"2:30pm on Thursday, April 16. We waited only 5 minutes for her to come in the room. To tell us again they only tested 71 genes, to tell us Sonya's positive result was on CDKL5. To tell us that with that positive result on this gene and her clinical presentation of seizures, she would most likely have: epileptic encephalopathy early infantile 2, x-linked infantile spasm syndrome, and or Atypical Retts Syndrome.
We asked our questions, I left there with some odd reassurance that just because she had a mutation with her CDKL5 gene did not mean she would have any of the ugly possible disorders assigned to the gene.
Then I went online and typed in those 5 seemingly innocent letters, that in combination are no better off than a death sentence to a parent of a 2 month old baby. And it was at that moment that I realized, sometimes it is better to be blissfully ignorant...sometimes it is better to not have all the answers, to not know the why." - Originally posted on April 19, 2015
4 years have passed since we were given an answer.
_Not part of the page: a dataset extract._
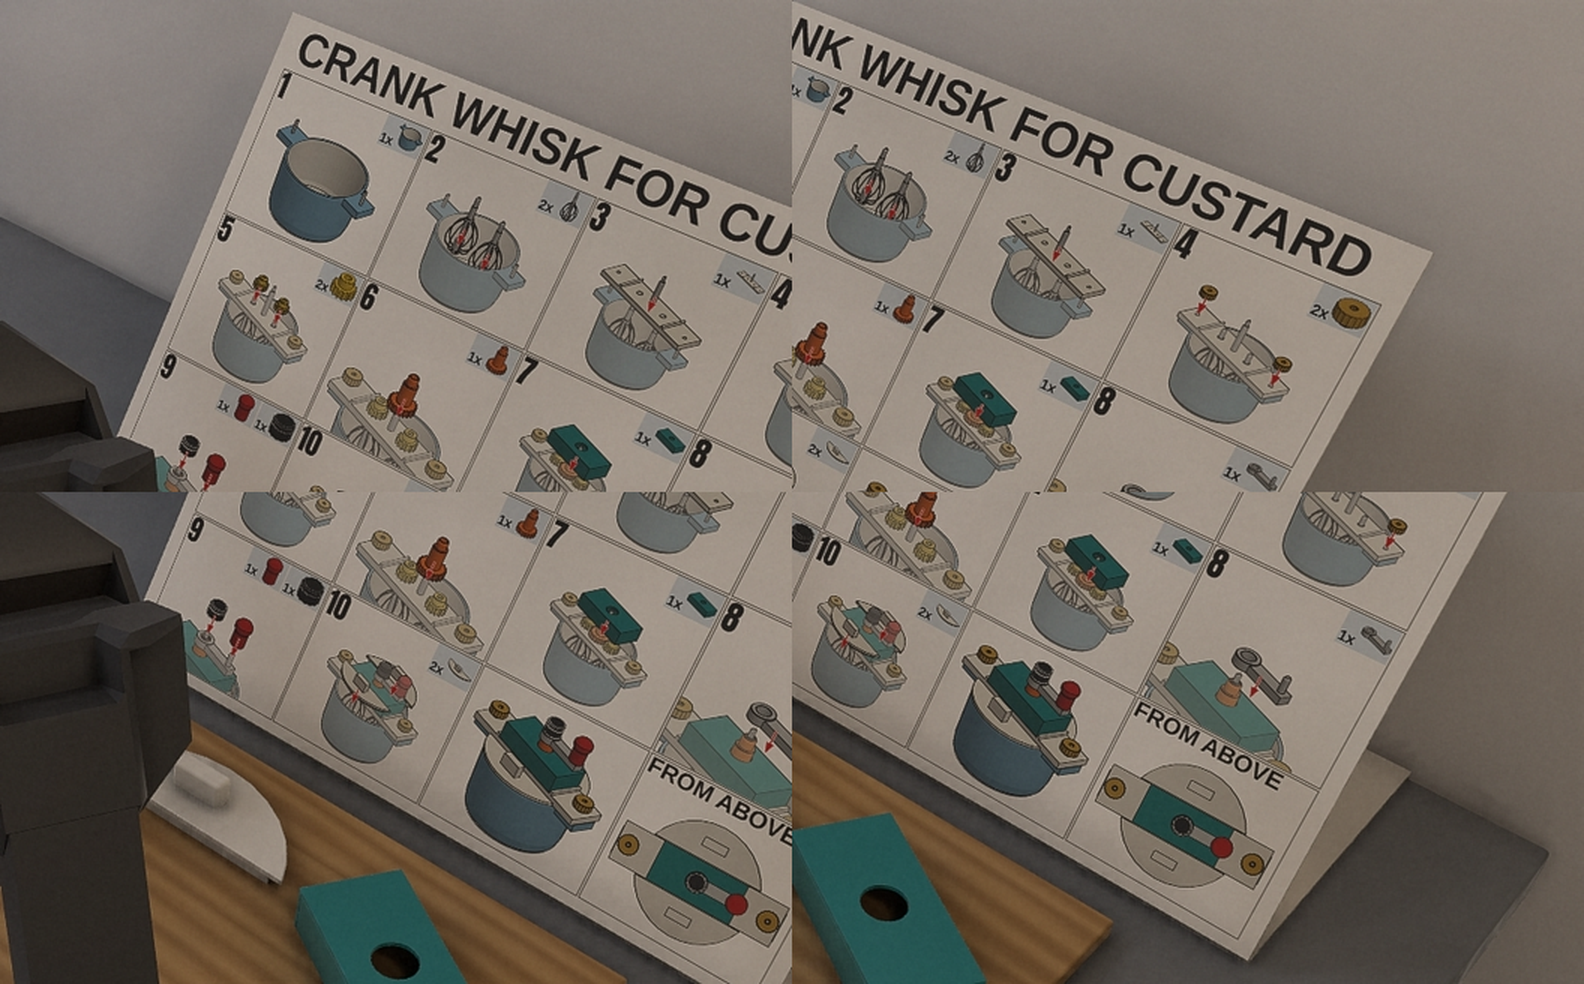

An answer that over the years has been used and honestly overly abused to explain why she has seizures, why her stomach doesn't work, why she requires feeds directly into her bloodstream, why her eyes make wonky movements, why she has cortical vision impairment, why she does not sit, why she does not talk, why she does not have functional use of her hands, why she has low tone, why she cannot run outside and play with her siblings, why she does not interact with others in a typical fashion, why she has poor bone mineralization, why she is failure to thrive, and why one day I will have to bury my daughter.
I wish the diagnosis had explained why it had to be her, the best way to treat all of the problems it has brought into her life, and at the very least given her a voice to let us know if she agrees with our management decisions, how the medications make her feel, if we truly are giving her a better quality of life, if the procedures have been worth it, and if she wants us to keep doing what we are doing.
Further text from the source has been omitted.